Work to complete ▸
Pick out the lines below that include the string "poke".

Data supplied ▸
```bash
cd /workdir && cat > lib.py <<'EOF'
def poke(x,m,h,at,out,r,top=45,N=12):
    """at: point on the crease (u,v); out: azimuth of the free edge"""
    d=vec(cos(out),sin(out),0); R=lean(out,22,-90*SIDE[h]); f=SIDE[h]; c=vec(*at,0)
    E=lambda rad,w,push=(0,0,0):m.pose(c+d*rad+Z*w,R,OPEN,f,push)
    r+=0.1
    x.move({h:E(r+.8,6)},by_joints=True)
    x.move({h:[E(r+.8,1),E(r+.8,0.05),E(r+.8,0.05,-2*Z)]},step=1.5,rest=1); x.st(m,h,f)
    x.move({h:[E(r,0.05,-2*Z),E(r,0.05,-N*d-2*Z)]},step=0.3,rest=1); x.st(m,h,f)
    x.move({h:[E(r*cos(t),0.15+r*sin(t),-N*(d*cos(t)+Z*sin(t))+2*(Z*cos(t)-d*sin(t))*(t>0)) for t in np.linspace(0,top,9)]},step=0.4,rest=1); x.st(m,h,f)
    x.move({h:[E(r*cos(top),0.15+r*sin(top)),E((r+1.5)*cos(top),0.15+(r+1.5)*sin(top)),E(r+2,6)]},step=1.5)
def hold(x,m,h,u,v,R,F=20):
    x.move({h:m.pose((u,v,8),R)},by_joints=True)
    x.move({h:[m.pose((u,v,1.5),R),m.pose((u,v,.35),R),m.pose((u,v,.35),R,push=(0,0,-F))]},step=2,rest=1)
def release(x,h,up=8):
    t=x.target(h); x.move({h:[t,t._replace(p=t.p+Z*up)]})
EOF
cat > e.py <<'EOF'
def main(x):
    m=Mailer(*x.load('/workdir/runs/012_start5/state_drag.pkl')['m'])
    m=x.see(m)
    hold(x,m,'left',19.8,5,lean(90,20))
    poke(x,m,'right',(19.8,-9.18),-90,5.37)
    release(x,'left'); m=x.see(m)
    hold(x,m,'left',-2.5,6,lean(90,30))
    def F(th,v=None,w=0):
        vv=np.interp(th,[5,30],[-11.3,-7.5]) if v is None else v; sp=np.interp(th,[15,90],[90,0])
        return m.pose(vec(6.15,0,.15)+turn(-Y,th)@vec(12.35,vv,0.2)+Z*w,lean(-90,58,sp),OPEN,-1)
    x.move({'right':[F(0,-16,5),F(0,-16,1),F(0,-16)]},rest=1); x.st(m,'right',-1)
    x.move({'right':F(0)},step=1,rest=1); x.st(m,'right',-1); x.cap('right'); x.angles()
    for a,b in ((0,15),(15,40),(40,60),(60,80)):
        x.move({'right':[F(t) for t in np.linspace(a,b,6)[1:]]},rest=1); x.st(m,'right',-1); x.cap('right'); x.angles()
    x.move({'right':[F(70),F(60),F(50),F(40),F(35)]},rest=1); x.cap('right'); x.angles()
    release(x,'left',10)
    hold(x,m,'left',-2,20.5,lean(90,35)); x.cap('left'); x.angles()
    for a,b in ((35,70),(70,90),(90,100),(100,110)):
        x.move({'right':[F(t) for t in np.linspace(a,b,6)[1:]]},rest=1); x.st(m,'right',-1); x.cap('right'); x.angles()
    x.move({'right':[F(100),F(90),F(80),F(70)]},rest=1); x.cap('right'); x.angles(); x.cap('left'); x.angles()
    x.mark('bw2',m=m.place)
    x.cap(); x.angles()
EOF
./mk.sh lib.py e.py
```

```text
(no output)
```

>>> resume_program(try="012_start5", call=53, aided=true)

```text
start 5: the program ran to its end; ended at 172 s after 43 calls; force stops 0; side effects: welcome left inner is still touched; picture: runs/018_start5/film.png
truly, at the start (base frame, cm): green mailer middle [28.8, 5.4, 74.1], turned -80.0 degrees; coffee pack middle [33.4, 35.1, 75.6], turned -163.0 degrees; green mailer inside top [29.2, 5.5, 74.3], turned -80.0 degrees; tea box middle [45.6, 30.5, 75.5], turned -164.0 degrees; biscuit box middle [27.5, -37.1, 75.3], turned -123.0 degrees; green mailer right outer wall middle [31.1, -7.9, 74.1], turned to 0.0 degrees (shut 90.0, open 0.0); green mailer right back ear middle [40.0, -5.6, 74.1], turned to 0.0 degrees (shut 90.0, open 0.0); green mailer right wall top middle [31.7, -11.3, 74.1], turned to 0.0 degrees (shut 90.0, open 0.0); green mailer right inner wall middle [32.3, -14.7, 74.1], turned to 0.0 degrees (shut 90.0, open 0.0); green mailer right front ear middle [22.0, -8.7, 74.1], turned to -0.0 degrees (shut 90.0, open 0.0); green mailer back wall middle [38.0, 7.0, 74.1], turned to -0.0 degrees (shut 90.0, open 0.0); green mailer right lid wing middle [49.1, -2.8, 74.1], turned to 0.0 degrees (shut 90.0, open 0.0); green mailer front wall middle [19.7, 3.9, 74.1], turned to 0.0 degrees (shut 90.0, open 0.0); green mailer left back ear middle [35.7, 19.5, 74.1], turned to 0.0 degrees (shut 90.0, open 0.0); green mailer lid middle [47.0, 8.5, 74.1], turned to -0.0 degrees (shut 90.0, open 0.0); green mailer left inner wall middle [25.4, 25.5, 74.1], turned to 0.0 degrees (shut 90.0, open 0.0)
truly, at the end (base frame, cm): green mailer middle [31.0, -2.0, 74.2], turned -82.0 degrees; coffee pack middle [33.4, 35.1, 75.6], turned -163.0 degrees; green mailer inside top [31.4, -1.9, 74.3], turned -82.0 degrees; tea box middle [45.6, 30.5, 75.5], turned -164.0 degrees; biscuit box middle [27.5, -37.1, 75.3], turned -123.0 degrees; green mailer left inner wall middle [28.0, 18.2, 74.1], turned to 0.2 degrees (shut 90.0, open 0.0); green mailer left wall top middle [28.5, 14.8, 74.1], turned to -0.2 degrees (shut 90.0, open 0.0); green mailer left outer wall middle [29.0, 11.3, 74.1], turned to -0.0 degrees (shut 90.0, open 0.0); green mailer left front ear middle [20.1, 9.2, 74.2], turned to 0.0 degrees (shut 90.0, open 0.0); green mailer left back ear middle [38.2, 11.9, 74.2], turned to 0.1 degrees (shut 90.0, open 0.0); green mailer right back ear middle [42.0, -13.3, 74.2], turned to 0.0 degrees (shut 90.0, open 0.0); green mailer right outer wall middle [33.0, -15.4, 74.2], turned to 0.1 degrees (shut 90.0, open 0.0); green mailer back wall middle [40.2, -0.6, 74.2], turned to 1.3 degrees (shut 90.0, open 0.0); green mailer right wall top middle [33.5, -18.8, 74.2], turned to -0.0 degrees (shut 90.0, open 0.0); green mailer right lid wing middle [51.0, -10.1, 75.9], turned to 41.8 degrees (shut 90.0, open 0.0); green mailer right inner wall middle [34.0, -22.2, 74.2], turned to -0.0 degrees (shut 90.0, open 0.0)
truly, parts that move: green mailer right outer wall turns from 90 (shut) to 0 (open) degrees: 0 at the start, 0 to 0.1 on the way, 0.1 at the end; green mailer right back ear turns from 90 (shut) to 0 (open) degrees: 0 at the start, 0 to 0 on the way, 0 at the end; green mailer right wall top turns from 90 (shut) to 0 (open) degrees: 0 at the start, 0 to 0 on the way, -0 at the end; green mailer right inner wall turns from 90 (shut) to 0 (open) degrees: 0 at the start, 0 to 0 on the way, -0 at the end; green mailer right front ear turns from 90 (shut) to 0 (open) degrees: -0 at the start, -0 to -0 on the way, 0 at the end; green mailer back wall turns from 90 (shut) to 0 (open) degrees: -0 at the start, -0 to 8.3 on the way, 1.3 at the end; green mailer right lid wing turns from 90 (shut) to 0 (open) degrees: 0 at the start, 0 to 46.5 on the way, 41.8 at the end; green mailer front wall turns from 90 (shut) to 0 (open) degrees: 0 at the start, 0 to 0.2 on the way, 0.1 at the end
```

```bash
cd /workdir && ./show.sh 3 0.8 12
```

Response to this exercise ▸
def poke(x,m,h,at,out,r,top=45,N=12):
    poke(x,m,'right',(19.8,-9.18),-90,5.37)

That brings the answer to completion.